Und dann kommen wir 2 beiden. Wir suchen ein wenig und finden ebenfalls einen netten
freien zwischen anderen leeren Stehtischen. Die Party ist in vollem Gang und da
wir schon seit 2 Uhr wach sind und am nächsten Tag ausgiebig wandern wollen,
verlassen wir diesen wilden Ort relativ frühzeitig.
In unserem Hotel kann nicht alles perfekt sein, und der Haken muss irgendwann kommen.
Ich hab mit vielem gerechnet, aber das es ausgerechnet die Betten sind, damit nun doch
nicht. Sie knarren so laut, dass man beim rumdrehen vom Lärm geweckt wird. Achim
kann sich meiner Darstellung nicht gänzlich anschließen, er behauptet, mein Schnarchen
sei noch lauter. Das halte ich für Verleumdung, da ich mich noch nie schnarchen gehört habe
und außerdem sowieso nicht schnarche. Wer es nicht glaubt, frage bitte meine Frau!
Am nächsten Morgen nehmen wir unser Frühstück vom Buffet ein und bereiten wir uns gut
gestärkt auf unsere Tagestour vor. Wir fahren nach Ginzling. Schon das ist Spitze, weil
die Straße ausschließlich für Motorradfahrer gebaut zu sein scheint. Kurve um Kurve
schlängelt sich, dass einem ganz warm ums Herz wird. Warum sind wir sonst immer von
Hütte zu Hütte gewandert? Da bekommt man so was nicht geboten.
Da wir uns nicht auskennen, halten wir an der Touristeninfo an und fragen nach dem Weg.
Der freundliche Mann am Schalter erklärt uns, dass wir noch 7 km weiterfahren sollten und
am Touristenparkplatz starten sollen. Ich frage freundlich nach, ob wir nicht direkt an der Info
starten können, da uns der Parkplatz hier so gut gefällt. Er findet die Idee großartig, allerdings
weist er daraufhin, dass der einzige Weg hinauf die vor uns liegende Bergstraße ist und wir
somit nach genau 7 km an eben der Stelle ankommen, an der wir sonst nach relativ kurzer
Autofahrt ebenfalls starten. Kurz überlegt, entscheiden wir uns tatsächlich noch einmal das
Auto zu besteigen und den nächsten Parkplatz anzusteuern, der im Übrigen kaum schlechter
ist als der Parkplatz der Info und den bezeichnenden Namen „Ewige Jagdgründe“ hat.
Unsere freundliche Gastgeberin hatte uns schon am Vortag empfohlen am folgenden Tag nach
Ginzing zu fahren, da dort der jährliche Almabtrieb statt finde. Eine Aussicht, die uns nicht
restlos überzeugen konnte. Sie wies jedoch darauf hin, dass es ein besonderes Erlebnis ist,
insbesondere weil es von einem Privatbauern alleine organisiert wird. An unsere Zurückhaltung
gegenüber diesem Event sollte sich trotz der verlockenden Aussicht nichts ändern.

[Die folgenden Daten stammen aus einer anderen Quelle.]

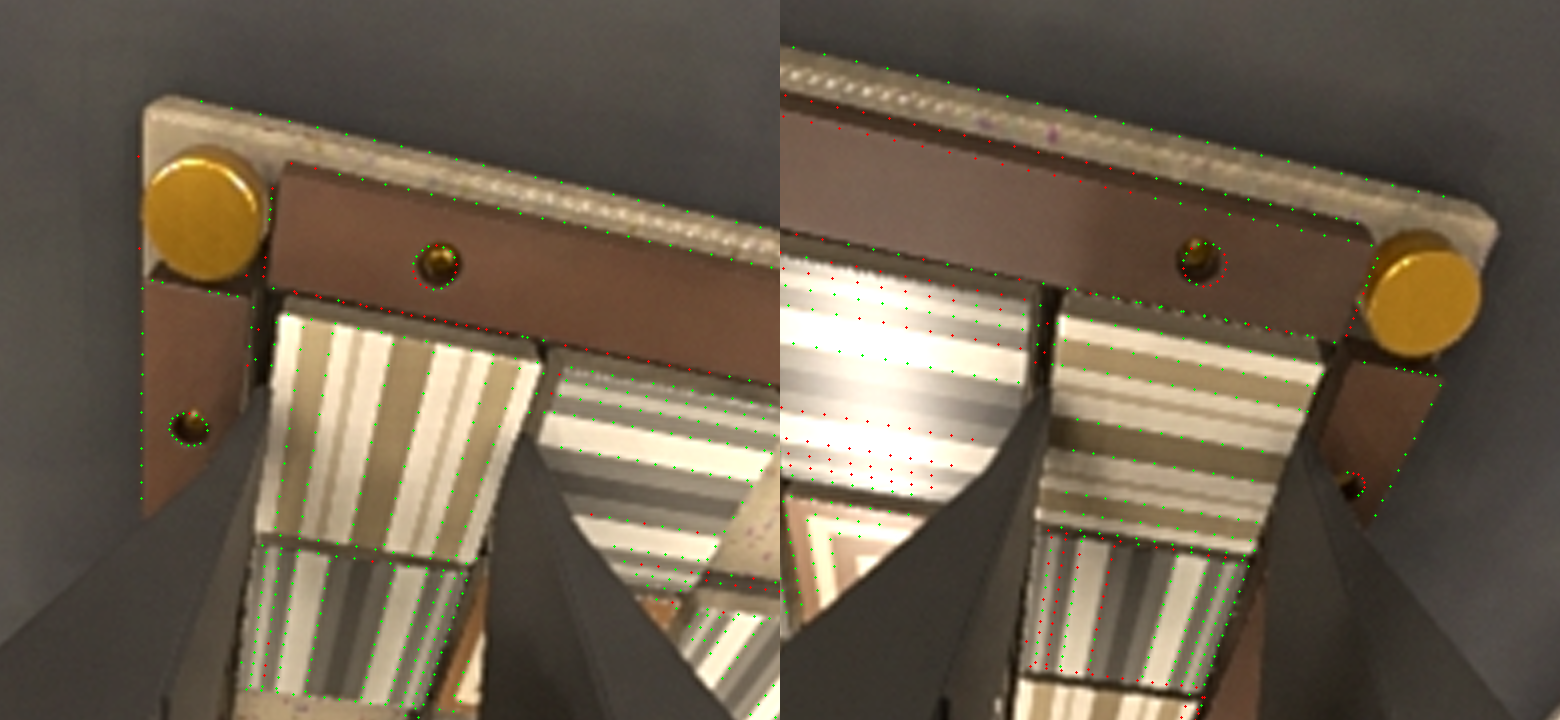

Kurz nach dem Start vom Parkplatz kommen wir an einem alleinstehenden Hof vorbei, vor dem
sich einige wenige Touristen tummeln und der Bauer samt Helfern versuchen, dass störrische
Milchvieh für den Abtrieb schick zu machen. Wir flüchten mit der Gewissheit, dass uns das
Event nicht interessiert und auch in alle Ewigkeit nicht interessieren wird. Ich bin mir sicher,
auch nie daran teilzunehmen. Aber das ist eher Theorie. Aber dazu komme ich später.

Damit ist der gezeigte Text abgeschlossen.